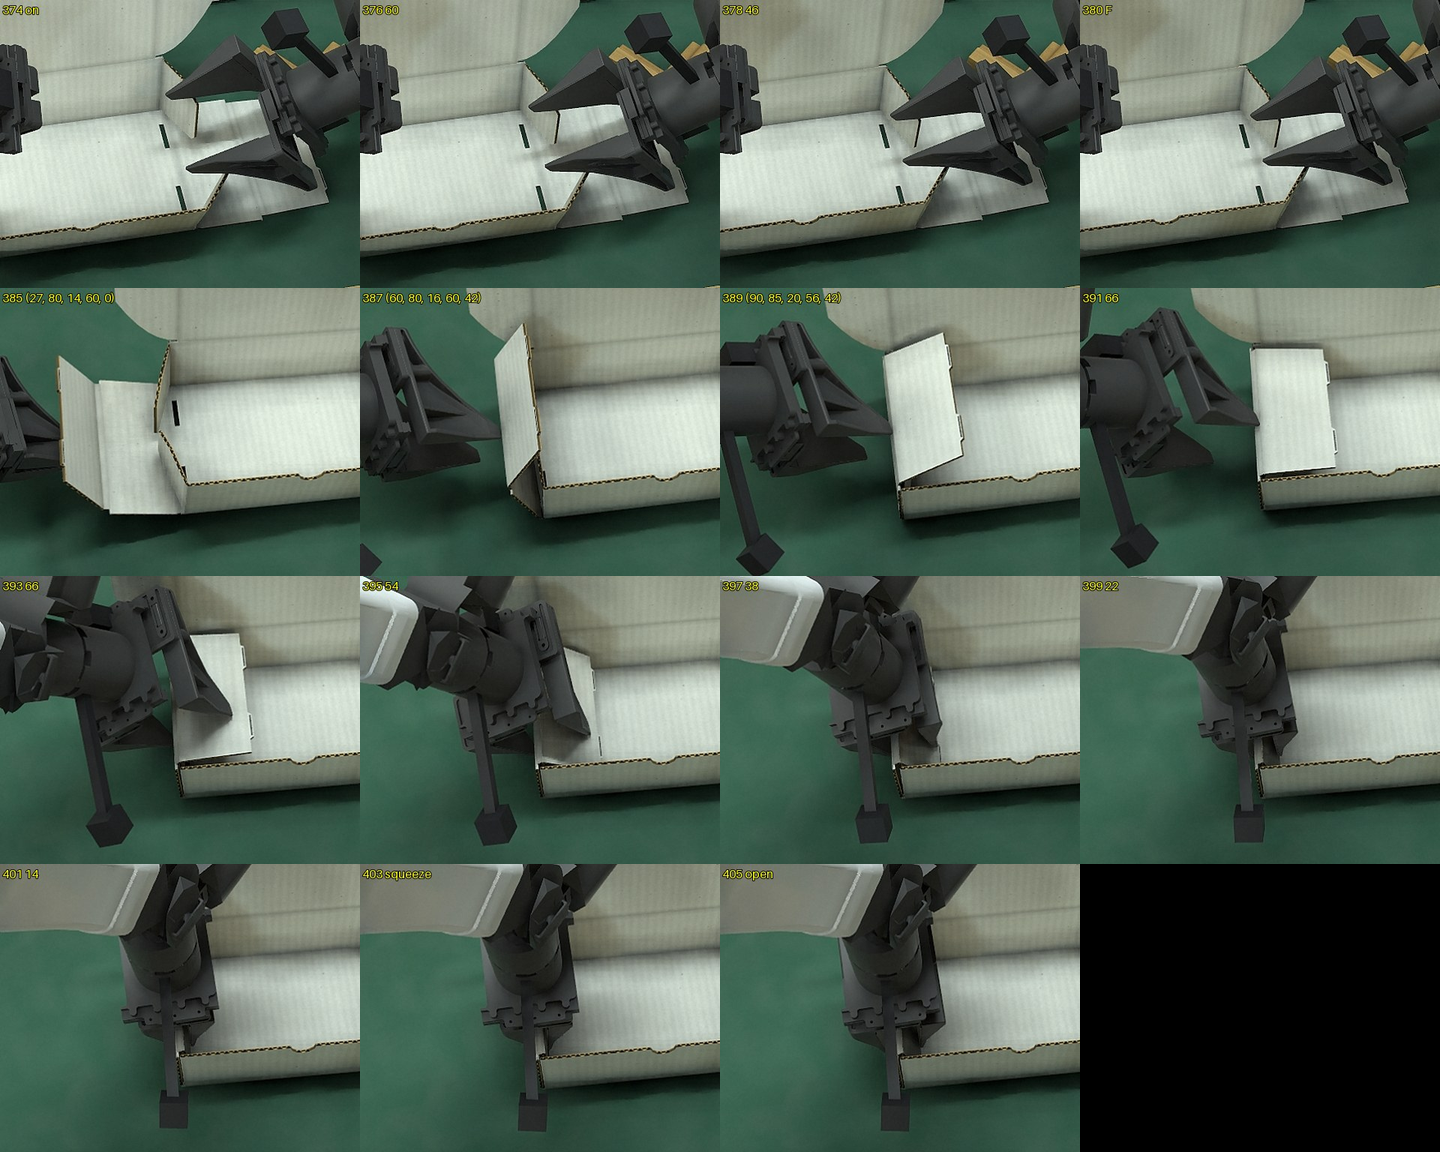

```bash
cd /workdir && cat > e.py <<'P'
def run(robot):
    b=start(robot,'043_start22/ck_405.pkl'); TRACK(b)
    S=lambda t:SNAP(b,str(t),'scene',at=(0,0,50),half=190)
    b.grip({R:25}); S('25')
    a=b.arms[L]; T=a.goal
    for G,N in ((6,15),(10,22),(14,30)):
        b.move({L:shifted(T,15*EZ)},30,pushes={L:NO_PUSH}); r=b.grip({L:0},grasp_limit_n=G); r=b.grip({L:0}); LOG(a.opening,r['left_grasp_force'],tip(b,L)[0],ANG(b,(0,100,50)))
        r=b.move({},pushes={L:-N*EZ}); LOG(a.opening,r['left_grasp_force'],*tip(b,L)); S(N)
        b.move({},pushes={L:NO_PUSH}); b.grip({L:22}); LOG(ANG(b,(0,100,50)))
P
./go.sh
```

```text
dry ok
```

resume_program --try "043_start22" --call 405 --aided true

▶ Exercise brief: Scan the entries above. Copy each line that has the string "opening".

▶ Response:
        b.move({L:shifted(T,15*EZ)},30,pushes={L:NO_PUSH}); r=b.grip({L:0},grasp_limit_n=G); r=b.grip({L:0}); LOG(a.opening,r['left_grasp_force'],tip(b,L)[0],ANG(b,(0,100,50)))
        r=b.move({},pushes={L:-N*EZ}); LOG(a.opening,r['left_grasp_force'],*tip(b,L)); S(N)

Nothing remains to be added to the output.